Current wildfire info

Cool, wet weather in the winter of 2016-17 ended Oregon's long drought and left a thick mountain snowpack. It didn't take long for that to melt and vegetation to dry out due to a series of heatwaves and a prolonged stretch of dry weather over the summer. As forest fuels dried, fires started and spread, many from lands adjacent to those protected by ODF, such as the Chetco Bar Fire in Curry County. That one fire accounted for 46% of the 47,537 acres of land protected by ODF which burned in 2017. Of fires originating on ODF-protected land, 95% were put out at less than 10 acres.

What we do

Protection jurisdiction

The Oregon Dept. of Forestry protects 16 million acres of private and public forestlands from wildfire.
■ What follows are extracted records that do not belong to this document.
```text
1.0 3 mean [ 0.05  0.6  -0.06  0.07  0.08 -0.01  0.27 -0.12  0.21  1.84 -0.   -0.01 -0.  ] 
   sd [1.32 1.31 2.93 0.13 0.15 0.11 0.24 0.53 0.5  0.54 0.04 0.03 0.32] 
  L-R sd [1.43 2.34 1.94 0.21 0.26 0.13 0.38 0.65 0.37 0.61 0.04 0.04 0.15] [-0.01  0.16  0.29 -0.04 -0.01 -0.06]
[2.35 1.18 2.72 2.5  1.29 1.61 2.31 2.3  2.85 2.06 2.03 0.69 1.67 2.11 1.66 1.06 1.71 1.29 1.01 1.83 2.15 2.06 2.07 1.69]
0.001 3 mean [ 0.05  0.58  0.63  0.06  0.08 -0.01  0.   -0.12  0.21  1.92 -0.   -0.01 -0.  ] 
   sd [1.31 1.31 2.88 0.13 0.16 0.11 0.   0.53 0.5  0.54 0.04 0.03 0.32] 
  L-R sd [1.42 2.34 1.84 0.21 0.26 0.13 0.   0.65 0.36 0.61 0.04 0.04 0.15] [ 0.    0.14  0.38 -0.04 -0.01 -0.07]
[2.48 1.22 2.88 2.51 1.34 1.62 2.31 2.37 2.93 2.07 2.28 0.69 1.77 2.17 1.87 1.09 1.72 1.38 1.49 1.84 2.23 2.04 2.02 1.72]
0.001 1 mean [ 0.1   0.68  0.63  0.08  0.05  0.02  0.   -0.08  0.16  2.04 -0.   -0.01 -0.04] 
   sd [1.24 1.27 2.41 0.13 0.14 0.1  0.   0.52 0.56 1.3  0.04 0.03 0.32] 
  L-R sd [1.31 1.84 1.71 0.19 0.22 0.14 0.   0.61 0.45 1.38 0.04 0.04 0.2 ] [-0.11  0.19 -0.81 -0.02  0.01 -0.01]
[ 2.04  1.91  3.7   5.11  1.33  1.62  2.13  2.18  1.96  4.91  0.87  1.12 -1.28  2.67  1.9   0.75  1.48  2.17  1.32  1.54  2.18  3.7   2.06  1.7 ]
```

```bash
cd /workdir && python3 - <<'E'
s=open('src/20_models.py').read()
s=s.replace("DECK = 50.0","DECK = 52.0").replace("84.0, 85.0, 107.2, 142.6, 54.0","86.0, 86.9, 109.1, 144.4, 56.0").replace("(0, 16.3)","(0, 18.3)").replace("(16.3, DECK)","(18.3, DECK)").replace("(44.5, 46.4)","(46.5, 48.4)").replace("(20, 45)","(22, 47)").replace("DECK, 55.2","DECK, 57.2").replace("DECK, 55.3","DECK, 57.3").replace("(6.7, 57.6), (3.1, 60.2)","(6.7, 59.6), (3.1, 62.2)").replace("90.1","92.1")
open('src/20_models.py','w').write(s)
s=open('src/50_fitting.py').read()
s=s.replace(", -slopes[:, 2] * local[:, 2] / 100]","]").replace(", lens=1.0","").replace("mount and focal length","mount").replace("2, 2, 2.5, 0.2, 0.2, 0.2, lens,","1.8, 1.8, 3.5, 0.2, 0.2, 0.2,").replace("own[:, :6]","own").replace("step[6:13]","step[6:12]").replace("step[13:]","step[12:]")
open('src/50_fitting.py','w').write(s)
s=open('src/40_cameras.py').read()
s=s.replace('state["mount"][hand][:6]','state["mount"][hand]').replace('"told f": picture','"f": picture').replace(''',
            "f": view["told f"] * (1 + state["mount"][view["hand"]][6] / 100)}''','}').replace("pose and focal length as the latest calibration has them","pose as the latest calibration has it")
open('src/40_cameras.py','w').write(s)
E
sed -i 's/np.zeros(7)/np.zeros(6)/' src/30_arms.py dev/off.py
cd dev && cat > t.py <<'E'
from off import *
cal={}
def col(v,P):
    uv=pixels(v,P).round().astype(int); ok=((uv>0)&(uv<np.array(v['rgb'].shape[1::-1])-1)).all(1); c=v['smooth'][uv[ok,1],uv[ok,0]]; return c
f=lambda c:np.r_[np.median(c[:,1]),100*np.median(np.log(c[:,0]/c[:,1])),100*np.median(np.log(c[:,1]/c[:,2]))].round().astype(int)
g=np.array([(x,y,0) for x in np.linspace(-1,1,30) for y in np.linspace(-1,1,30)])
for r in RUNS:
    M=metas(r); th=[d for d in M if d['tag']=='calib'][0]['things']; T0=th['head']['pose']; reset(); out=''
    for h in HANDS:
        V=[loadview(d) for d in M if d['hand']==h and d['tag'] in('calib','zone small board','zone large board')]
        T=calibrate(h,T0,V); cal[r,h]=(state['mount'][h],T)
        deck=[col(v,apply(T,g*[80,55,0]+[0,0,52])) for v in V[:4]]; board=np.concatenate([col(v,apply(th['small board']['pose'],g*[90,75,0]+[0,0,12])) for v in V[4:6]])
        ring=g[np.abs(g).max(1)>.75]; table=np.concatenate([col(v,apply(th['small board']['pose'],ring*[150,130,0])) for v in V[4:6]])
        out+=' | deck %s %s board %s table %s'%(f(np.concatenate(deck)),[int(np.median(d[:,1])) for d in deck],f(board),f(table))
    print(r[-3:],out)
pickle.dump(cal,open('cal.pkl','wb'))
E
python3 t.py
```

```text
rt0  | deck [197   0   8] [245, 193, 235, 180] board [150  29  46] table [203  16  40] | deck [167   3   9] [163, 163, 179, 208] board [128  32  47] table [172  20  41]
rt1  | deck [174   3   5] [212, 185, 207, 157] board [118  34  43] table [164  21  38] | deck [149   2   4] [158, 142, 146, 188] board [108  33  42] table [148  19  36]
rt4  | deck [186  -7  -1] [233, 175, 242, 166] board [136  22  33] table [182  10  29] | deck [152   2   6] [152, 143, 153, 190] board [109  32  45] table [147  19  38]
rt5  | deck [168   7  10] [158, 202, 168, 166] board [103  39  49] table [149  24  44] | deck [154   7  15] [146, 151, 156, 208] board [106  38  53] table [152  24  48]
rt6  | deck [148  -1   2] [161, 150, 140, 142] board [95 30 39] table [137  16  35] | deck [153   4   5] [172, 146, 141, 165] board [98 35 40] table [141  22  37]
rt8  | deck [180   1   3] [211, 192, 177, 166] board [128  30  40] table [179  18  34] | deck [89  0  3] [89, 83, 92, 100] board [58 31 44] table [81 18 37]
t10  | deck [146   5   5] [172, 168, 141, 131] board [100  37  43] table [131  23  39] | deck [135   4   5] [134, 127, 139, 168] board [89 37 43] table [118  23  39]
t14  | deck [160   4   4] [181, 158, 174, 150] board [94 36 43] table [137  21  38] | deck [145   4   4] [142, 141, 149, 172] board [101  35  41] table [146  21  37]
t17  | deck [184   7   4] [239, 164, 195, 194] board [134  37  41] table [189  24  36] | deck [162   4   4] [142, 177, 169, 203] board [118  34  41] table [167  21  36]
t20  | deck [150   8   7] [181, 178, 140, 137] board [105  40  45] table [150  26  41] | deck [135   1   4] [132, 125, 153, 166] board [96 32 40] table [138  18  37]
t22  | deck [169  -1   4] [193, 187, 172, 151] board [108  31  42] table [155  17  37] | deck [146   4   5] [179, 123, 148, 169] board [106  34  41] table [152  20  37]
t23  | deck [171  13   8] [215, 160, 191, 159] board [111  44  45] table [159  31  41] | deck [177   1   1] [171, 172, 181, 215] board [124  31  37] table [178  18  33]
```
This includes all private forestlands in Oregon as well as state and local government-owned forests, along with 2.8 million acres of federal Bureau of Land Management lands in the western part of the state. In total there are about 30.4 million acres of forest in Oregon.

Fire suppression policy

The department fights fire aggressively, seeking to put out most fires at 10 acres or smaller. This approach minimizes damage to the timber resource and fish and wildlife habitat, and protects lives and property. It also saves money. While suppressing large fires can cost millions of dollars, economic and environmental damage from wildfires can be many times greater.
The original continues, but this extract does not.